2. The method of claim 1 wherein the dry blend contains at least 30 per cent by volume additives.
3. The method of claim 1 wherein the water-soluble additives comprise a mixture of powdered biocide and clay stabilizer.
4. The method of claim 3 wherein the water-soluble additives further comprise a scale inhibitor, an oxygen scavenger or a surfactant.
5. The method of claim 1 wherein the water-soluble polymer is a polyacrylamide.
6. The method of claim 1 wherein adding the dry blend to water includes putting the dry blend in an eductor and flowing water past the eductor as a slip stream.
7. The method of claim 1 wherein the additives are selected to be approximately the same density.
8. The method of claim 1 wherein the additives are selected to be approximately the same particle size.
9. A mixture of solids for use in a hydraulic fracturing fluid, comprising:
a powdered water-soluble polymer selected to form slick water; and a mixture of powdered water-soluble additives for fracturing fluid.
10. The mixture of claim 9 wherein the water-soluble additives consist of a biocide and a clay stabilizer.
11. The mixture of claim 10 wherein the biocide is Dazomet and the clay stabilizer is choline chloride.
12. The mixture of claim 9 wherein the powdered water-soluble polymer comprises a polyacrylamide.
13. The mixture of claim 9 wherein the water-soluble additives in the mixture are approximately the same density.

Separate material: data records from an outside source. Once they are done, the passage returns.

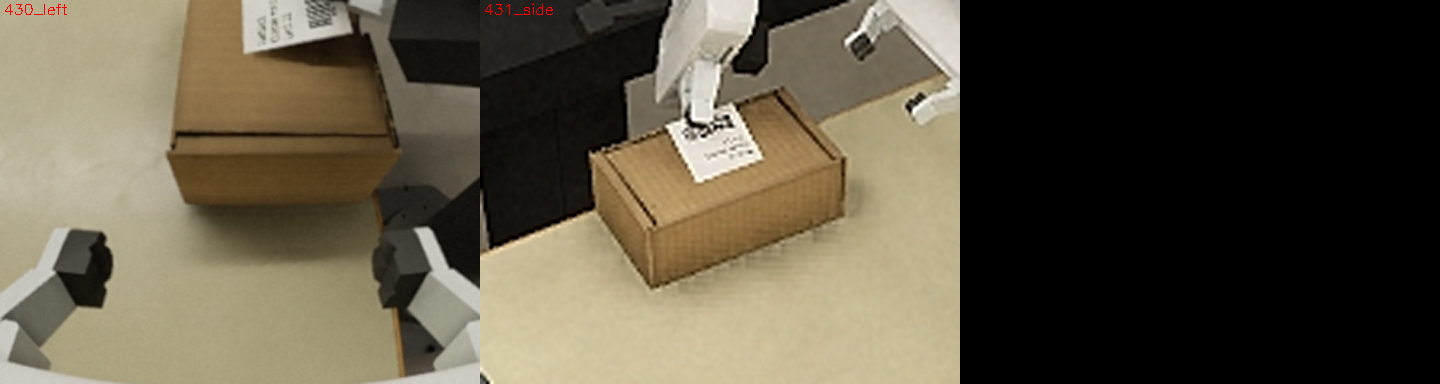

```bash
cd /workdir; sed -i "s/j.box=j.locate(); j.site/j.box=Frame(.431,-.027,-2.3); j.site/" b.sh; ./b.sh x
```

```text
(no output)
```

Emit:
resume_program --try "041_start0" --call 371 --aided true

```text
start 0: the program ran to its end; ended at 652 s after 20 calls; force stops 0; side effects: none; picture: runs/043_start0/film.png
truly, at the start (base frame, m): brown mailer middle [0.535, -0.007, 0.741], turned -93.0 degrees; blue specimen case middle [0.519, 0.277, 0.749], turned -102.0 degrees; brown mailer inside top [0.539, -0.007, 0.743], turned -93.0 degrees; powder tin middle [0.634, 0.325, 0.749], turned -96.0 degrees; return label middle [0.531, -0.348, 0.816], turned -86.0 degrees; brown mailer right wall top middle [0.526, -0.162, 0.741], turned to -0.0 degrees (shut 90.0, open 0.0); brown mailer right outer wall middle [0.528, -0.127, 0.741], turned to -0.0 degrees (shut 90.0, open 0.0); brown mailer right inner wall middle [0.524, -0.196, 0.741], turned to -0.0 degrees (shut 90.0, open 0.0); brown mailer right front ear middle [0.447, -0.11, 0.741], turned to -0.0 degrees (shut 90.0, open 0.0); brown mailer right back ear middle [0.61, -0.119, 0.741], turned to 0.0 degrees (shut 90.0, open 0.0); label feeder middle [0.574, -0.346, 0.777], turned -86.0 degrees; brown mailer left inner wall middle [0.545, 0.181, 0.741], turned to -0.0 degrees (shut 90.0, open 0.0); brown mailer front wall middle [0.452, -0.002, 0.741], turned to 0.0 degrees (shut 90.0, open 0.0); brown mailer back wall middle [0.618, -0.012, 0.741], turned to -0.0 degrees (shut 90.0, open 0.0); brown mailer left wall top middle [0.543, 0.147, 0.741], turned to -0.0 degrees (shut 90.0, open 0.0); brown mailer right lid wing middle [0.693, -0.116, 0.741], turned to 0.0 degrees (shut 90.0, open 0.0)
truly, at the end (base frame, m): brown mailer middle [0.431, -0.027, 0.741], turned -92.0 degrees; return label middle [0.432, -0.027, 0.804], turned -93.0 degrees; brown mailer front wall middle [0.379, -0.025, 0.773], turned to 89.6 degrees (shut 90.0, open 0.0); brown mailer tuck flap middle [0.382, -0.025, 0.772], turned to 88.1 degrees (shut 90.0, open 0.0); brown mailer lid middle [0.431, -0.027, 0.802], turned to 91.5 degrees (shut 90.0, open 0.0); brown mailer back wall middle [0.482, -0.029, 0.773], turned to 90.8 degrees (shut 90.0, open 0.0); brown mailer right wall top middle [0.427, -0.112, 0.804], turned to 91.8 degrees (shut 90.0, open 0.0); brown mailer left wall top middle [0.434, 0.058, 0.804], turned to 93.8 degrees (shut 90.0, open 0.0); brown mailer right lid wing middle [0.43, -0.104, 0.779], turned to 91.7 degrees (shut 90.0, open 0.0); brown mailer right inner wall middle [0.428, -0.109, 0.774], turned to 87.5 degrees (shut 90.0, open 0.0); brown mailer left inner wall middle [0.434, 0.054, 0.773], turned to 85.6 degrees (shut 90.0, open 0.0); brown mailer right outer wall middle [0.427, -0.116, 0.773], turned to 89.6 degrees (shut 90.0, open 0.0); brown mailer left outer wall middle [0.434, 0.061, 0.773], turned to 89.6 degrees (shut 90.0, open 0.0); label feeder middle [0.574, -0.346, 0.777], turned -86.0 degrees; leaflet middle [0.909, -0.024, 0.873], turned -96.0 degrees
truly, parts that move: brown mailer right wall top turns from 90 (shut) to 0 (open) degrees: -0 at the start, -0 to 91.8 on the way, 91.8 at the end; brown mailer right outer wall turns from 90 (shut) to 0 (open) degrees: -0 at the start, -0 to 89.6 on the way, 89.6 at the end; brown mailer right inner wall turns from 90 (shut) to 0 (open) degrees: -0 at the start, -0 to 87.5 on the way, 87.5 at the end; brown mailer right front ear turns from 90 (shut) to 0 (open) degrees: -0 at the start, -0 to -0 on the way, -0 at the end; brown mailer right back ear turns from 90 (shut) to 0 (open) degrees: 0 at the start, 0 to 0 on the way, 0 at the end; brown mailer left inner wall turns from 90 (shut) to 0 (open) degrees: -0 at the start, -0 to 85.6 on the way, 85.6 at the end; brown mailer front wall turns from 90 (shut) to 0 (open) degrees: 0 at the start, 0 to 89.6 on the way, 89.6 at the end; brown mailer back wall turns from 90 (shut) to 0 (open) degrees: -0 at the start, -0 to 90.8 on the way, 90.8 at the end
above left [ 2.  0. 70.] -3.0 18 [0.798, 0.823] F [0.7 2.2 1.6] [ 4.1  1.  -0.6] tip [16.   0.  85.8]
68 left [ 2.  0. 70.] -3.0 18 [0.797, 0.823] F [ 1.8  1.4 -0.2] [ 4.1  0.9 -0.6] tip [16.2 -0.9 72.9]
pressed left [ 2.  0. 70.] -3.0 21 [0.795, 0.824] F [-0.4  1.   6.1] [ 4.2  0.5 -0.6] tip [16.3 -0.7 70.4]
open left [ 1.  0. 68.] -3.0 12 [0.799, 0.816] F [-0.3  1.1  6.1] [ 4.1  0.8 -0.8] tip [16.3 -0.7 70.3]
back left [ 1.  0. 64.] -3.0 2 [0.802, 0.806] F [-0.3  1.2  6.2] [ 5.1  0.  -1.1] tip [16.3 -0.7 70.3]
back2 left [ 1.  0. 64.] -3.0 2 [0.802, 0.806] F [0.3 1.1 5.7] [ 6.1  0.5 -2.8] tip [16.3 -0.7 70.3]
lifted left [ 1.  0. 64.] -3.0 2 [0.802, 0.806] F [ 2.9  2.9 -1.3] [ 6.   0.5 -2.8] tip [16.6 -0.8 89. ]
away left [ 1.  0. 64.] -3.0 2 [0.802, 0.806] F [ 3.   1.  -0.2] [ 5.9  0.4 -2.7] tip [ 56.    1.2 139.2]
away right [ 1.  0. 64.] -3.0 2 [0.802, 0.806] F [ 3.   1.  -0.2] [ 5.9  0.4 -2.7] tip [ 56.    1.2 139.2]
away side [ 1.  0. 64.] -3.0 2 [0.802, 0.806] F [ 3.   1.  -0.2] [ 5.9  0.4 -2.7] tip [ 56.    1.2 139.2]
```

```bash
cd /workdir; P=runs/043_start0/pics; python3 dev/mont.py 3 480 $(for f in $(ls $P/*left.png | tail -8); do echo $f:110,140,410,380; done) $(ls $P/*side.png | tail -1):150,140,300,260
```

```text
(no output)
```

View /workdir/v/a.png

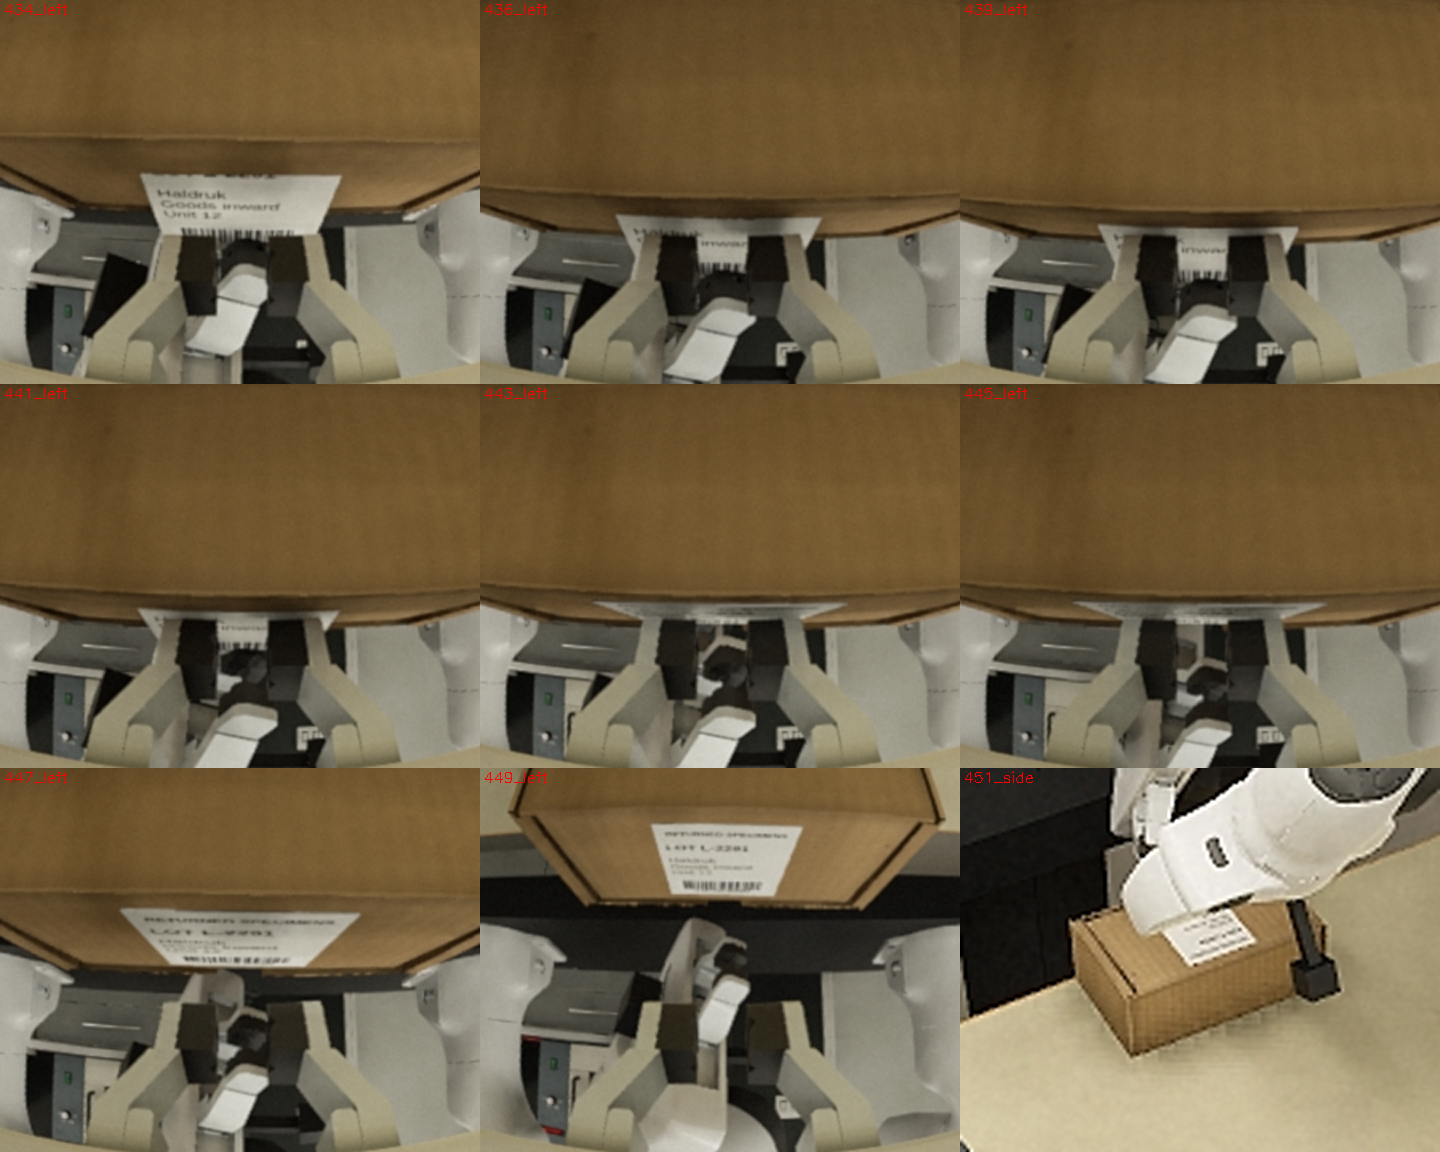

14. The mixture of claim 9 wherein the water-soluble additives in the mixture are approximately the same particle size.
15. The mixture of claim 10 further comprising a powdered additive selected from the group consisting of a scale inhibitor, an oxygen scavenger and a surfactant.
16. The mixture of claim 9 wherein, in the water-soluble additives, any oxygen scavenger has an LD50 on rats greater than 2000, any scale inhibitor has an LD50 greater than 5000 and any clay stabilizer has an LD5o on rats greater than 100.